We are left in no doubt about this climate of excessive hopefulness, which the NPP functionaries’ utterances, public posturing, and taunting of the NDC reveal.
But beneath all that cloak of optimism is thick desperation, which will be the cause to trigger mayhem. I am more than persuaded from their hot-headed rhetoric that they won’t accept defeat. That is why they have begun putting in place measures to warrant anything they do to undermine the integrity of the institutions likely to be involved in the electoral process:
• They have already created the wrong impression that the Electoral Commission is in cahoots with the incumbent government to rig the elections, meaning that if the results don’t favour them, they will have enough justification to implement their hidden agenda of “All-die-be-die”;
• Their immediate vitriolic reaction to the creation of 45 new constituencies by the Electoral Commission is a further demonstration of their strategy of undermining the integrity of the Electoral Commission and conditioning the minds of their followers to doubt the election results if not in their favour;
• They have taken serious steps to condition their followers’ minds for victory and to provide enough rationale for anything they will do to subvert the electoral process if they lose the elections;
• Their propaganda machinery, especially the private print media and electronic (FM radio stations supporting their cause) and the Internet sources (especially Web sites rooting for them), are doing overtime painting the picture of an NPP victory at the polls;
• Their spreading of fabrications, half-truths, and outright lies against the government is on the increase as part of the broad agenda of vilification in readiness for the major campaign modus operandi to create animosity for the incumbent; and
• The tendency on the part of some of their functionaries to play the ethnic card, especially pitting the Ewes against Asantes and presenting issues through that lens for political leverage.

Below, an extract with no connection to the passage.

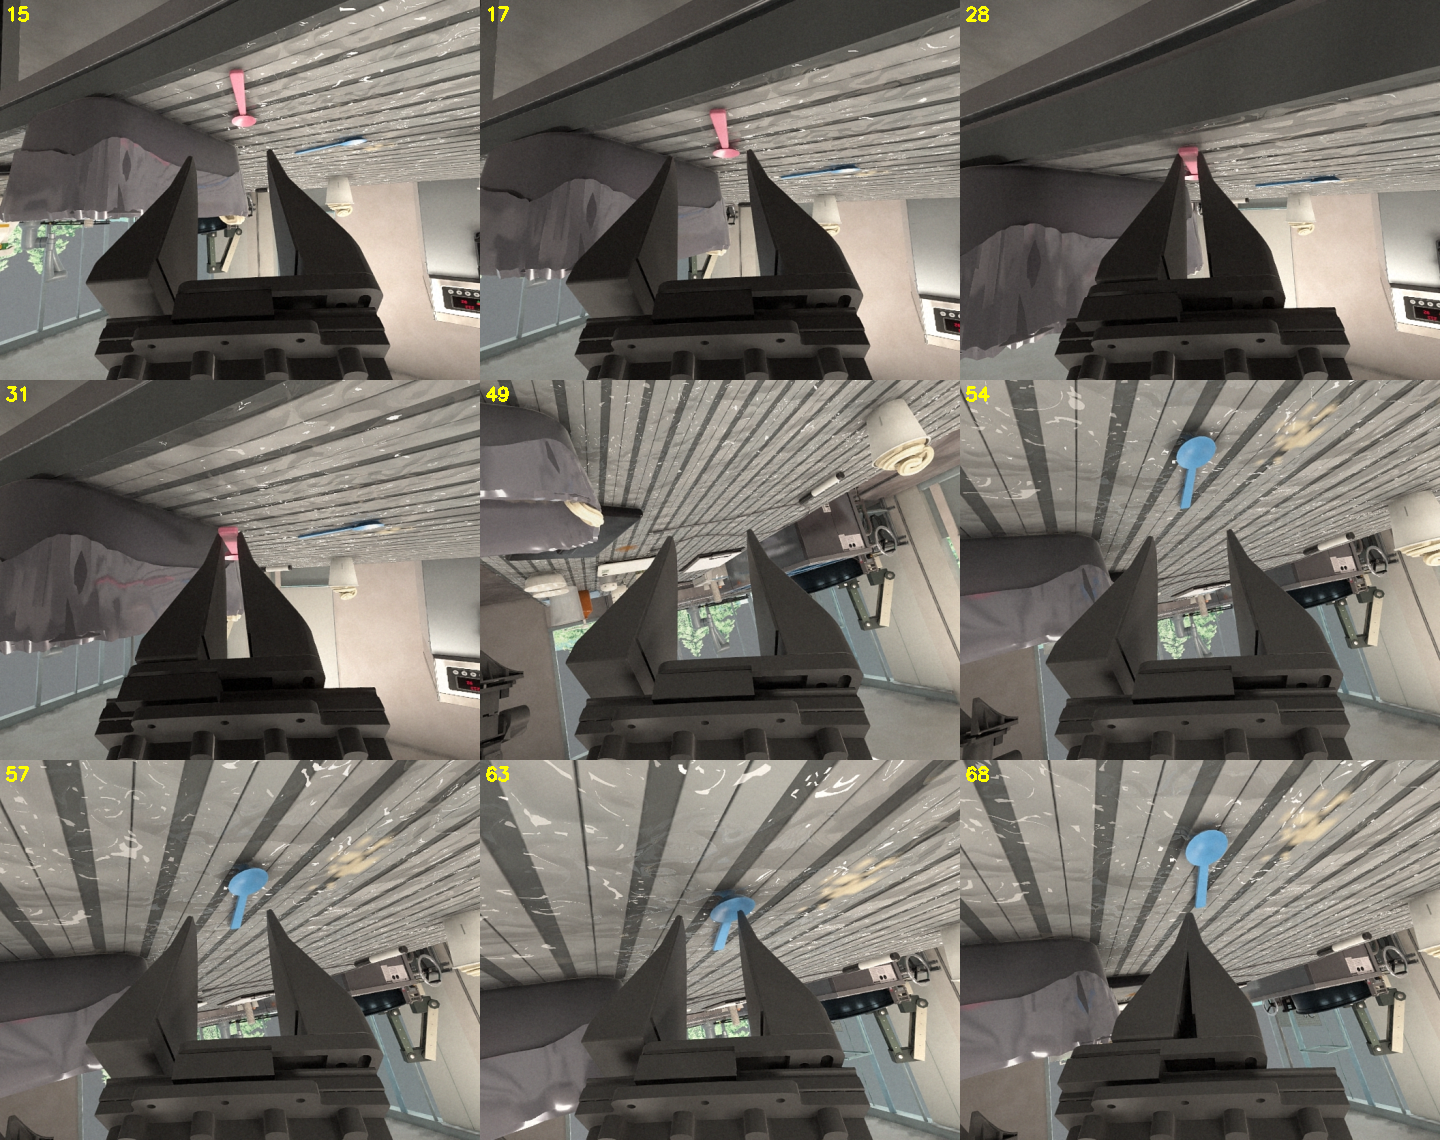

There are many other negative touches to what defines the NPP’s politicking. To cut it short, though, we can tell from the persistent verbal aggression against President Mills and all government functionaries considered as threats that the NPP’s strategies for the electioneering campaign process are fraught with troubling strategies that will cause mayhem if carried through.
And from the dogged determination so far displayed, there is little to doubt their ability and intention to cause mayhem in pursuit of their electoral ambitions. Claws are being sharpened to tear into those who may stand between them and electoral victory.